“A inteligência artificial deixou de ser o futuro para ser o presente” diz José Leitão, da Samsung, ao Mais Tecnologia
Na IFA 2025, em Berlim, a Samsung destacou a aposta estratégica na inteligência artificial (IA) aplicada ao dia a dia, com especial enfoque na “casa inteligente”. José Leitão, Deputy Head of Digital Appliances. Obrigada da marca, sublinhou que o objetivo passa por adaptar a IA às rotinas de cada consumidor, desde máquinas de lavar que ajustam automaticamente os ciclos até fornos que conciliam inovação com poupança energética. A sustentabilidade é outra prioridade, visível tanto na eficiência dos equipamentos como na utilização de materiais recicláveis.

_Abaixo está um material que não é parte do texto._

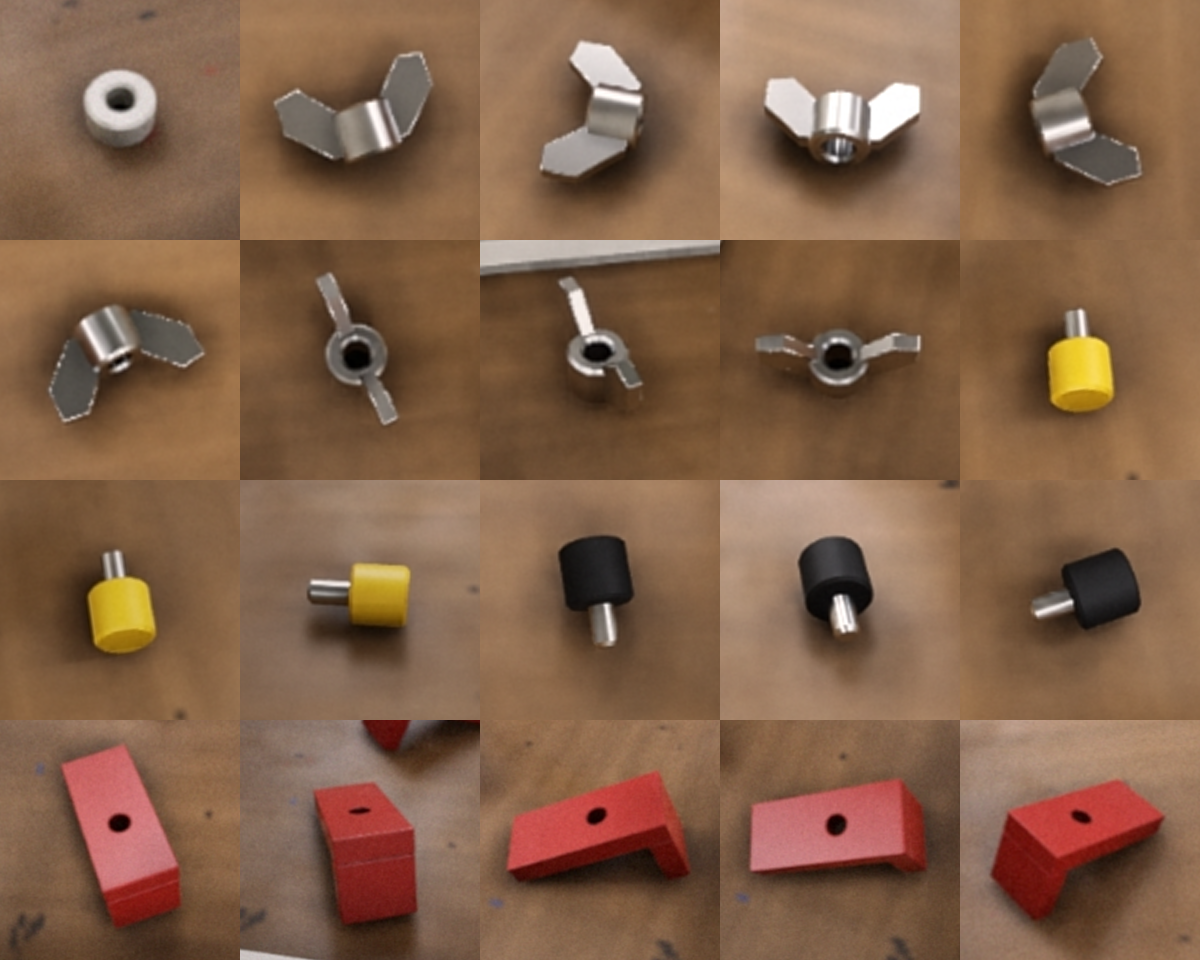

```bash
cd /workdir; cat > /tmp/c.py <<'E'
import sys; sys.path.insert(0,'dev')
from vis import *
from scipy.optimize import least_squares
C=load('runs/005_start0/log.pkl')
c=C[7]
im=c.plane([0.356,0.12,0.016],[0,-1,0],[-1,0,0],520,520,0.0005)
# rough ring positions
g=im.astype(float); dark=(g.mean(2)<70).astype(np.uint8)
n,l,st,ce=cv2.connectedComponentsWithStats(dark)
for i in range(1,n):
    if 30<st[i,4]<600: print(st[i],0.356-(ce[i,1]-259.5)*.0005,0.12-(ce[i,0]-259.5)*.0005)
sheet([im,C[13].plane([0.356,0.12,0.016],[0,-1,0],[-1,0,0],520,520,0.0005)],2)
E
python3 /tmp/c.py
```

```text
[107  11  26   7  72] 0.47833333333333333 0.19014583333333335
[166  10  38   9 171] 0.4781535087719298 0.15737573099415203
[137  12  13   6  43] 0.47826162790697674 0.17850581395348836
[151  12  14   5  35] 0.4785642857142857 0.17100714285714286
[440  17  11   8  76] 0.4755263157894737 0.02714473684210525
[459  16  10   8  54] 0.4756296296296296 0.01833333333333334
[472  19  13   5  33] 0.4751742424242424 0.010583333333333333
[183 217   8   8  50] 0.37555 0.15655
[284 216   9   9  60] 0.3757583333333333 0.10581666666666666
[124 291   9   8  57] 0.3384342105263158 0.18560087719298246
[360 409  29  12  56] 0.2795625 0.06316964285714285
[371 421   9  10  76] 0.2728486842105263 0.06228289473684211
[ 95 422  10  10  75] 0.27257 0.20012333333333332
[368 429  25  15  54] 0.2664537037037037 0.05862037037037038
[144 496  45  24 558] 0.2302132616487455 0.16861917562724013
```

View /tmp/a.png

Questionado sobre os desafios da adoção da tecnologia, José Leitão reconheceu que “ainda custa um bocadinho a entrar na vida das pessoas”, mas garantiu que a Samsung está empenhada em mostrar os benefícios concretos da IA. “Estamos a trabalhar cada vez mais para que o consumidor entenda as vantagens da inteligência artificial, confie e não pense que é só um conceito vago”, afirmou, acrescentando que a segurança dos dados, através de soluções como o Knox Vault, é um dos pilares da marca.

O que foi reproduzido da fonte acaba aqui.